As president of the international jury, more than 1,500 creations competing for each annual award pass through my hands. And the same goes for every year. I’ve no idea what they add up to. The global success of the Pentawards, founded 10 years ago by the designers Brigitte and Jean Jacques Evrard, is absolutely awe-inspiring. It is tempting to try to learn something from the awards list, even though packaging design is constantly on the move. It is especially tempting to wonder how creatives across the world approach the process of innovation. To be sure, trends appear and regional tendencies emerge; indeed, local quirks become ingrained with the passage of time. So much so that some members of the jury can identify the packaging’s country of origin at the first glance—and they are seldom wrong. Let’s face it: although it is true that national culture has its effect on the creation of products and their packaging, especially in the realm of food, it is no less true that designers, whether from north or south, east or west, rely on the same methods when it comes to innovation.
Even so, the degree of innovation isn’t the same everywhere, as year after year I’m surprised to see how many astonishing creations come from countries that don’t spring immediately to mind when we think about packaging design, such as Kazakhstan, Cyprus, Peru and Vietnam. Why is that? Let me suggest an answer. In these countries, which are currently emerging in the fi eld of design, marketing constraints are only minimal. Maybe this is something for economically advanced countries to consider.

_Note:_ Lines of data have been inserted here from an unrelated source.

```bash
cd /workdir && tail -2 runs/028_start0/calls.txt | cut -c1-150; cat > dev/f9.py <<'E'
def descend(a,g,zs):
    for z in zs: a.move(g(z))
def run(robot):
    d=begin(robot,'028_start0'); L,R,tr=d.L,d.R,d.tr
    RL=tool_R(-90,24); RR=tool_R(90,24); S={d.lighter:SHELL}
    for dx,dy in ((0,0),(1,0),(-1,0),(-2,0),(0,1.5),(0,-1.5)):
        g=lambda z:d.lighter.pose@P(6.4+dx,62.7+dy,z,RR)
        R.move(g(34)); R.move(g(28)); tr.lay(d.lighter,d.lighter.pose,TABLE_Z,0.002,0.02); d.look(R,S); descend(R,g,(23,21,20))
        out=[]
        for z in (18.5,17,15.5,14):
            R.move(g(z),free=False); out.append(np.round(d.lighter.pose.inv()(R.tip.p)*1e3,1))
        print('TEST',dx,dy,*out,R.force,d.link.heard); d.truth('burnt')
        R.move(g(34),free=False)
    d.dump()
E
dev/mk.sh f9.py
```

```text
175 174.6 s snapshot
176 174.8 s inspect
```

Seven ways to be innovative
After 10 years of Pentawards, it is possible to list seven more effective ways of approaching innovation in packaging design. I won’t pretend that the list is complete, but my analysis is based on creations originating from more than 50 different countries. You will find fresh examples in this fourth edition of The Packaging Design Book. I list them in no particular order.
Distort the product’s intended use
This is probably one of the most daring, but also intriguing, approaches, which can’t fail to arouse the consumer’s interest. That is, when it succeeds; it’s all too easy to get it wrong. Take the example of Japanese toilet rolls packaged to look like a piece of fruit—a strawberry, kiwi fruit, or a watermelon (1). And the British “Eggs for Soldiers,” packed in military-style boxes and raising funds for charity (2), or Veuve Cliquot packaged to look like a road sign pointing to cities around the world (3).
Ignore the packaging stage
and say immediately what the product is used for. This gives the consumer the feeling of being in direct contact with the product itself, even though the goods are not being sold loose. It’s a stroke of genius, making for maximum shelf impact. Like the Russian beer (4) whose one-liter plastic packaging looks exactly like a glass of beer that is ready to drink; or individual portions of French jam in plastic packaging, tailored to resemble fruits such as apples or pears (5); not forgetting the Marc Jacobs lipsticks shaped like pencils (6).
Overplay what the product is used for
It’s a well-known fact that packaging must accentuate any specific characteristic that distinguishes one product from another. But here, designers go a step further, exaggerating and distorting this special feature by visuals designed to shock. Of course, the shock should be a positive one – but this isn’t always the case. Nevertheless, it works! Think of the packaging for boots from Kazakhstan on which scary-looking eels wind themselves round the boots to demonstrate how waterproof they are (7). Or, the fruits from Thailand, labeled with a close-up image of each fruit that takes over the whole label (8); and the little bottles of Orangina with their beach theme (9). It takes nerve as well as in-depth knowledge of the target consumer to adopt this type of approach.
Play on emotions
Neurologists have taught me that nothing is memorable where there is no show
of emotion. Memories are born out of love. With this in mind, it doesn’t get better
than the jars of British baby food. One jar is adorned with the portrait of a cute
toddler wearing a tomato stalk as a hat—of course, this is the packaging for tomato soup—who is blowing a great big kiss to the customer. The fun continues
with another cherub sporting strawberry leaves. Simply irresistible (10).
Find other ways to show how products are used
Rather than showing a big plateful of chicken, the designer preferred to decorate the container with over-the-top images of an enormous bird standing next
to a man in a rocking chair (11). Or, the Russian ready-made sauces represented
by a young man or woman in an apron standing over a saucepan and smiling
straight at the camera (12). No sign at all of the finished dish simmering away.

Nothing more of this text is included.